Wow! BOTH our posts were posted in like the same second imagioX1… :sunglasses:
So in sound reproduction (my area of some expertise as a former recording studio owner), the sought after “glory” of any source is “flat response”— which at face value, means what you record sounds like the source you recorded. Flat response (of a particular instrument/voice/thing recorded) for a multi-track recording is the goal of many engineers. NOT THAT MANY don’t use a bias source (or intentional effects) on a track- MOST do! But the baseline for MOST tracks (instruments) in more classical recordings (for example) is to get a “flat response”.
Your definition of CRI makes a LOT of sense to me, because it seems to be a measurement of BALANCE across the light spectrum- as in the sound spectrum I am describing here.
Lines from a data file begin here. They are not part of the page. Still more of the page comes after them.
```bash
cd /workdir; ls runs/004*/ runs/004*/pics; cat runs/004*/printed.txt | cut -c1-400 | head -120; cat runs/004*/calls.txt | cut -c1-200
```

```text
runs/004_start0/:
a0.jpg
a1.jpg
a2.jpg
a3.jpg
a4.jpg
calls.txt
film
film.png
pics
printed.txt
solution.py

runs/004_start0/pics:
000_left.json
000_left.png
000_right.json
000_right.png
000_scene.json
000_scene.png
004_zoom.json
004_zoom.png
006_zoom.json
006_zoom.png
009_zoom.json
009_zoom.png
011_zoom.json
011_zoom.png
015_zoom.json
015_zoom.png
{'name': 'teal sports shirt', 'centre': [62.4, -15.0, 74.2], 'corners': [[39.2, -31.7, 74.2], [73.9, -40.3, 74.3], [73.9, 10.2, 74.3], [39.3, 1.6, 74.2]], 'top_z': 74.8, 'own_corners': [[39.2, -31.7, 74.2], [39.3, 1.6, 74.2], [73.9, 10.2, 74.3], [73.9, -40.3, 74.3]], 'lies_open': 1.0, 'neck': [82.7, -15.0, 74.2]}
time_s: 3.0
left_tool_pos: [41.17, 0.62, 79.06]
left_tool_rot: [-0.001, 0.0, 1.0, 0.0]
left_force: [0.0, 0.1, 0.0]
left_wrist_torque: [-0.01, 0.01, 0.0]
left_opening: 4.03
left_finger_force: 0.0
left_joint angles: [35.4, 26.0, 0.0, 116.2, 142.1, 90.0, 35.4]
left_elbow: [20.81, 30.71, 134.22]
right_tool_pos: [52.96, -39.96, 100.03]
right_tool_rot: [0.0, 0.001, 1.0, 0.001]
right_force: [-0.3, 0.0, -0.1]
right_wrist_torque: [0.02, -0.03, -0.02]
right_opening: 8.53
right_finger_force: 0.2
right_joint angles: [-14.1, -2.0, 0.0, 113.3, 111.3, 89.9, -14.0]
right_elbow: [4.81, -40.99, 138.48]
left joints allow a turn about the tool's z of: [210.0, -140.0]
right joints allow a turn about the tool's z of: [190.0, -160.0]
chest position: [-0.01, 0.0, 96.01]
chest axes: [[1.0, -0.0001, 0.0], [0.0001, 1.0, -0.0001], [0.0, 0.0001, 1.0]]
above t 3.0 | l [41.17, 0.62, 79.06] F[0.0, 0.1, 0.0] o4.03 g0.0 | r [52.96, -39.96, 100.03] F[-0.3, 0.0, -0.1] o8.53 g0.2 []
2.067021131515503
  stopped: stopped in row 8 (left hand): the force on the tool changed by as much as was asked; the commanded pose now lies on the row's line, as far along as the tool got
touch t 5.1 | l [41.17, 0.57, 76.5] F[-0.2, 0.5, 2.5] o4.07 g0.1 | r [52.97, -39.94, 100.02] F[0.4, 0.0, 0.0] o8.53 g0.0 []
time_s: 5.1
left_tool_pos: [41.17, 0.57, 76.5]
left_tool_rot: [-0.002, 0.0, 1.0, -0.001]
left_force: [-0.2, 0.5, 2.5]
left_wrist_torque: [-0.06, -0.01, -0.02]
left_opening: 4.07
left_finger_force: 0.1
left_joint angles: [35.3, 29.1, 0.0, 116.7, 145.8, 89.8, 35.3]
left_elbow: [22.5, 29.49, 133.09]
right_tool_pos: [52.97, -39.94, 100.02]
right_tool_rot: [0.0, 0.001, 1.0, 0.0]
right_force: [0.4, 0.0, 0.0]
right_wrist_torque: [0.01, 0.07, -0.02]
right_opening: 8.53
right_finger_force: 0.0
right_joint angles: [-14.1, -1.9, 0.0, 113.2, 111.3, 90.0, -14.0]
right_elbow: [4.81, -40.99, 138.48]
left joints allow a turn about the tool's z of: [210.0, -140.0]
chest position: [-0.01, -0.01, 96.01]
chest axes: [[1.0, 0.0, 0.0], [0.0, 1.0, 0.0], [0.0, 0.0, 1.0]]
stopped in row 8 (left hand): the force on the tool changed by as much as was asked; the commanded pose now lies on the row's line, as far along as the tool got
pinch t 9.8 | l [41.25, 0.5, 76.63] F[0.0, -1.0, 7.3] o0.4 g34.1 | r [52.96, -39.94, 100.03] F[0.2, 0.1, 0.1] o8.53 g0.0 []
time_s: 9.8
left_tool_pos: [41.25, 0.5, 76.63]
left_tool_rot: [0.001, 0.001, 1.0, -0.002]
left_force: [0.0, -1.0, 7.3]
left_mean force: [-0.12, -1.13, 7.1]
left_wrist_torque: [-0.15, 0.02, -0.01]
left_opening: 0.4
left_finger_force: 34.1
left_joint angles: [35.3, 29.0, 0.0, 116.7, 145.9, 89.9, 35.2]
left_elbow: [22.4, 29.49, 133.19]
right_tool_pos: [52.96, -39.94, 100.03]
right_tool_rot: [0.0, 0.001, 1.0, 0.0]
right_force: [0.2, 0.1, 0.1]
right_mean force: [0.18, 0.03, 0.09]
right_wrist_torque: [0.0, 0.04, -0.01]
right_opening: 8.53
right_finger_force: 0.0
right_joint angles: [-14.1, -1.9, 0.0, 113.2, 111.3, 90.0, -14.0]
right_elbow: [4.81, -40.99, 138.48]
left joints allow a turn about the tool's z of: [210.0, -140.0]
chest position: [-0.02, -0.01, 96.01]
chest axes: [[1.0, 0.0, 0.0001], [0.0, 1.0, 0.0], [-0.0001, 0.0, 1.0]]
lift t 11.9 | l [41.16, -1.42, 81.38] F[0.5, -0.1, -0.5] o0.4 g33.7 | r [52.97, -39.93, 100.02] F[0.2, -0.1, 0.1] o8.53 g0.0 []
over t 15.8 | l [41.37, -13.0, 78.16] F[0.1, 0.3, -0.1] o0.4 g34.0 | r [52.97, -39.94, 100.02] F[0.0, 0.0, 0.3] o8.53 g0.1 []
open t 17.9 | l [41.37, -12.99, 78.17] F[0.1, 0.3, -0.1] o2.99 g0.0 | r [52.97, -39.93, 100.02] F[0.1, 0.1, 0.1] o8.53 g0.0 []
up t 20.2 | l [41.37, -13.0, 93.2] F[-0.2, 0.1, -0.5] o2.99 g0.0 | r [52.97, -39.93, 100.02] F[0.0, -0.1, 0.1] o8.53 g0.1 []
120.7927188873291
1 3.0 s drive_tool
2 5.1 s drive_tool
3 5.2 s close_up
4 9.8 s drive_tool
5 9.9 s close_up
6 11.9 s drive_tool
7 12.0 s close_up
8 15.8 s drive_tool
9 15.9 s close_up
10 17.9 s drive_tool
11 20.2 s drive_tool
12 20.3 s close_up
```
It’s called “flat response” because there is no rise or drop at ANY frequency— thus the recording is tracking the source perfectly— so not up or down, but FLAT (meaning dead on at the exact frequency- in time with the source).
Again… a random correlation here after reading the last few posts.
Balance is in a way, an appreciation for the “whole view” (or whole sound-field in the studio) and it’s not always so easy to identify WHAT is missing exactly; as much as it is to “feel” that (that) “something” IS missing… OR alternatively, too bright (or loud) at a certain frequency.